Our study population was a prospective population-based cohort (N=9362), the Northern Finland Birth Cohort 1986, with extensive data throughout gestation. The mothers underwent serum sampling in early pregnancy. The samples were assayed for TSH, fT3, fT4, thyroid-peroxidase antibodies (TPO-Ab), and thyroglobulin antibodies (TG-Abs) (n=5805). Mothers with thyroid dysfunction diagnosed before or during pregnancy were excluded, leaving 4837 euthyroid mothers. The smoking status of mothers and fathers were requested by questionnaires during pregnancy. Subsequent maternal morbidity relating to hypothyroidism 20 years after the index pregnancy was evaluated using national registers.
Euthyroid mothers who smoked before, or continued smoking during first trimester of pregnancy, had higher serum fT3 (p<0.001) and lower fT4 (p=0.023) concentrations than nonsmokers. Smoking in the second trimester was associated with higher fT3 (p<0.001) concentrations, but no difference in fT4 concentrations compared with nonsmokers. TG-Abs were less common among smoking than nonsmoking mothers (2.5% vs. 4.7%, p<0.001), but the prevalence of TPO-Ab was similar. Paternal smoking had no independent effect on maternal early pregnancy thyroid hormone or antibody concentrations. The risk of subsequent maternal hypothyroidism after follow-up of 20 years was similar among prepregnancy smokers and nonsmokers.

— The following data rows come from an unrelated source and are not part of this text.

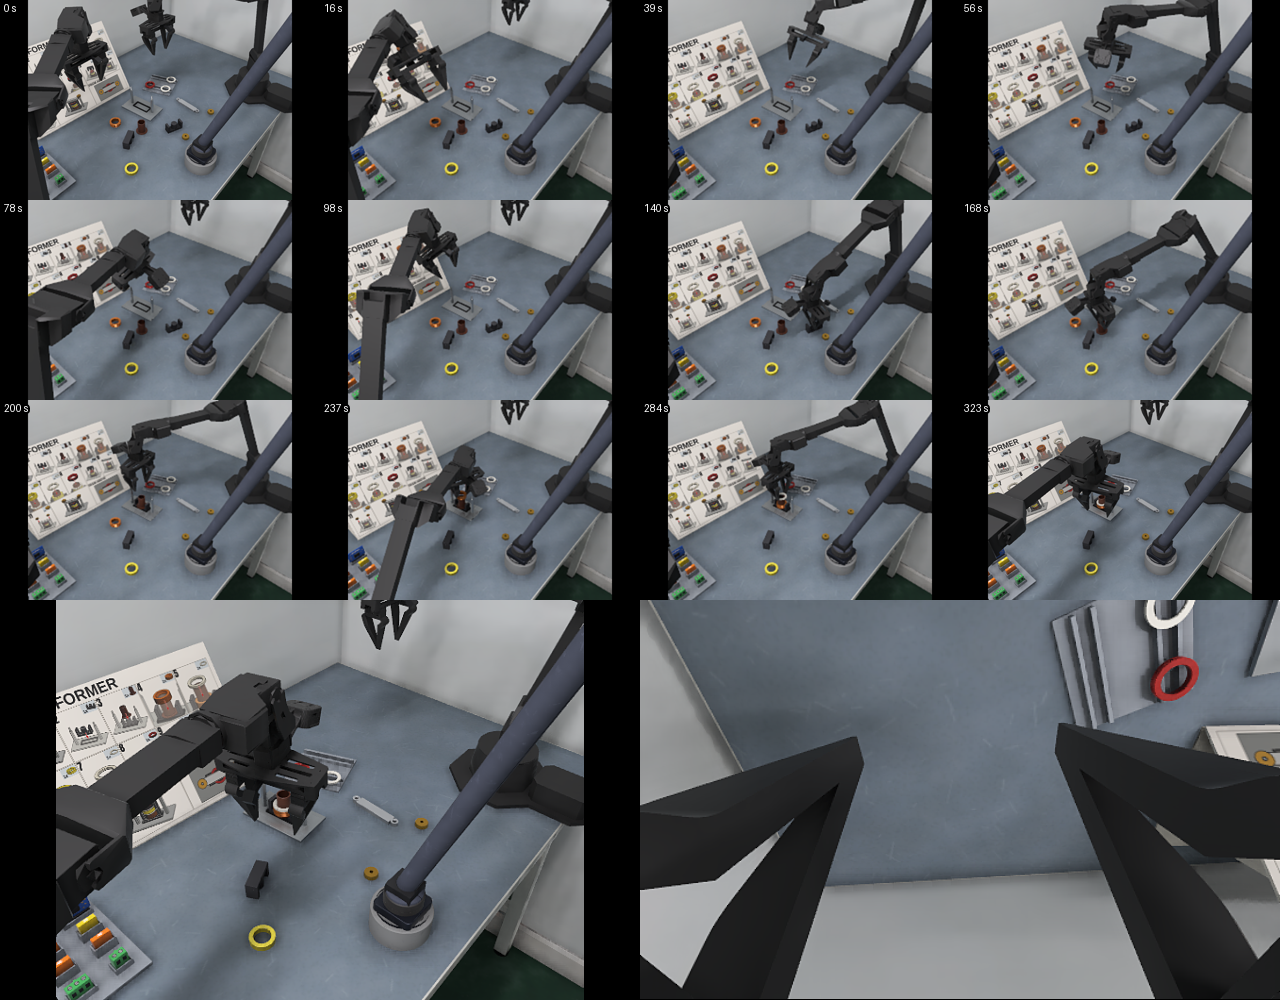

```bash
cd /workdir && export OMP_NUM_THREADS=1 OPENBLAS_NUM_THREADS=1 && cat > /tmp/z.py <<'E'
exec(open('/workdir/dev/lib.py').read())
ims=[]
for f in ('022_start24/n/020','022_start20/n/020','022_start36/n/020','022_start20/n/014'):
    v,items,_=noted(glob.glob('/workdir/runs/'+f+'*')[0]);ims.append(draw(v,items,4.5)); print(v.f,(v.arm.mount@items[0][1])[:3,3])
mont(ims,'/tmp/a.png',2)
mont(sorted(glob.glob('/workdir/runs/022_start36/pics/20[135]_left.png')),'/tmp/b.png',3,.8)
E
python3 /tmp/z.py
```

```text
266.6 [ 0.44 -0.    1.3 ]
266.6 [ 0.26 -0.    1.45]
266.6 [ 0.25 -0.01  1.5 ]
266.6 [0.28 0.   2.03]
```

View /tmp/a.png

In euthyroid women, smoking during pregnancy was associated with higher fT3 levels and lower fT4 levels; possibly reflecting smoking-induced changes in peripheral metabolism of thyroid hormones. No differences were found in TSH concentrations between smokers and nonsmokers. Our results differ from those of the general population, which usually have shown smoking-induced thyroidal stimulation. This is possibly due to pregnancy-induced changes in thyroid function. Decreases in fT4 levels among smokers might predispose to hypothyroidism or hypothyroxinemia during pregnancy. Despite these changes in thyroid function, smoking did not increase the woman's risk of subsequent hypothyroidism.
One in five working-aged women smoke daily and up to 15% of women smoke during pregnancy (1) despite the well-known harmful effects of smoking on fetal growth and pregnancy outcomes (2). Smoking is also known to affect thyroid function, but the magnitude and direction of the effect varies greatly with different studies. Studies in nonpregnant populations have shown an increase in free triiodothyronine (fT3) and free thyroxine (fT4) concentrations (3–6) and a decrease in thyrotropin (TSH) concentrations among smokers (3–13). However, one study of nonpregnant female smokers with subclinical hypothyroidism showed higher TSH levels, and smokers with overt hypothyroidism had poorer metabolic health markers, indicating greater degree of hypothyroidism (14). A lower prevalence of thyroid autoantibodies, especially thyroglobulin antibodies (TG-Abs) has been found in nonpregnant populations of smokers (12,13,15), as well as an increase in the risk for developing thyroid peroxidase antibodies and/or thyroglobulin antibodies with smoking cessation (16).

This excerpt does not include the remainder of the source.